Андрей полез в шкафчик, вынул бутылку перцовой настойки, поставил на стол рюмки, достал из холодильника крохотный кусочек сала, открыл банку килек в томате.
– Давайте за ваш успех! Только я – пас. Не по мне все это. Хитрить, ловчить, взятки давать, рисковать своей шкурой… Не по мне.
Они выпили огненной настойки, ребята одобрительно скривились.
– Хорошая, зараза! – выдохнул Виталик.
И тем же тоном продолжил:
– А тебе что, бабки не нужны?
– Нужны… Если их официально заработать. А так мне всего хватает…
– И вот это тебя устраивает? – Игнатьев обвел рукой убогую кухоньку, да и все остальное пространство квартиры, которая была не менее убогой, особенно для свежего взгляда.
– А что? Устраивает. Я привык…
Приятели переглянулись.
– А я тебе что говорил? – сказал Виталик, поднимаясь. – Ладно, мы пойдем.
– А что ты говорил? – насторожился Говоров.
– Что ты всем доволен и ни в какие авантюры ввязываться не станешь.
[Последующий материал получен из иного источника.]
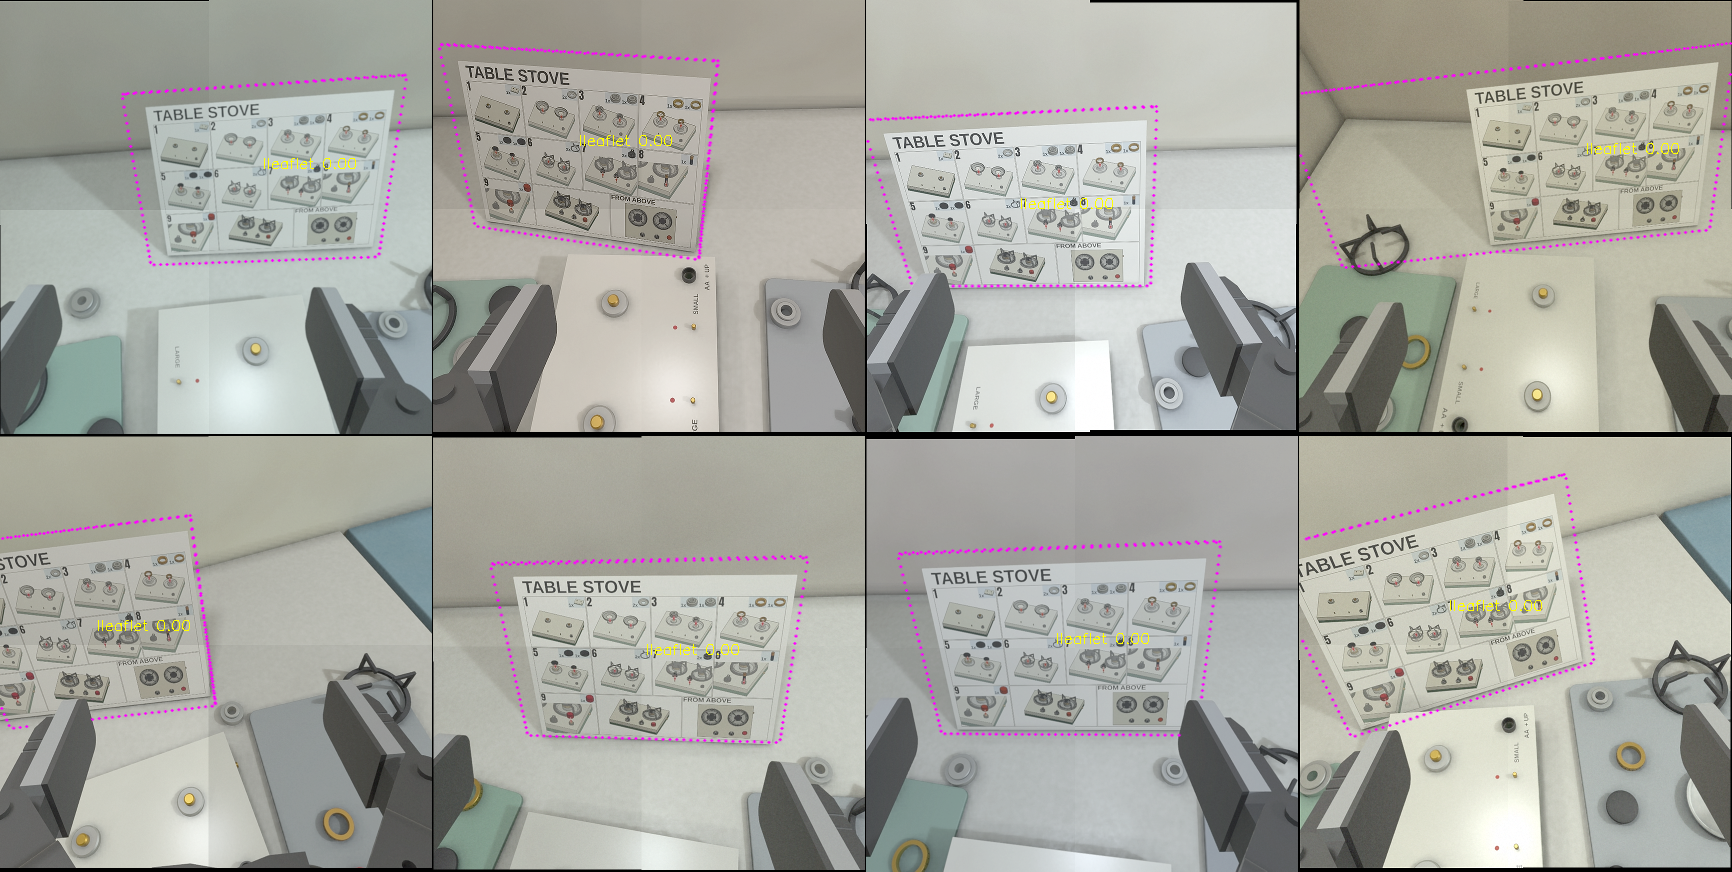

Но это до поры… Сейчас ты весь правильный, в ледяной броне законов и правил, вот тебе все и по барабану. А когда тебя прожжет до самого сердца: или обидит дорогой человек, или влюбишься, тогда и захочешь всего: и денег, и квартир, и машин, в любой водоворот кинешься. Только как бы поздно не было! Под лежачий камень вода не течет. Пошли, Костя!
Дверь захлопнулась, и Говоров остался один.
«Чего-то мужики в мутное дело лезут, – подумал он. – И разговоры у них какие-то мутные…»
Он чувствовал себя правым. Но на душе отчего-то было муторно. И как-то незаметно он допил бутылку жгучей настойки, не чувствуя ее горечи.
* * *
Утром, мучимый похмельем и голодом, но гладко выбритый Говоров спустился по лестнице на нижнюю площадку тёмного, провонявшего мочой подъезда и остановился у двухъярусного почтового блока, чтобы освободить ящик от очередной порции макулатуры. Два десятка ящиков «для писем и газет» были похожи на доты после проигранного сражения: раскуроченные амбразуры, закопчённые дверцы. Противник, в лице рекламных газетенок, победил некогда могучую и идеологически выверенную периодическую печать.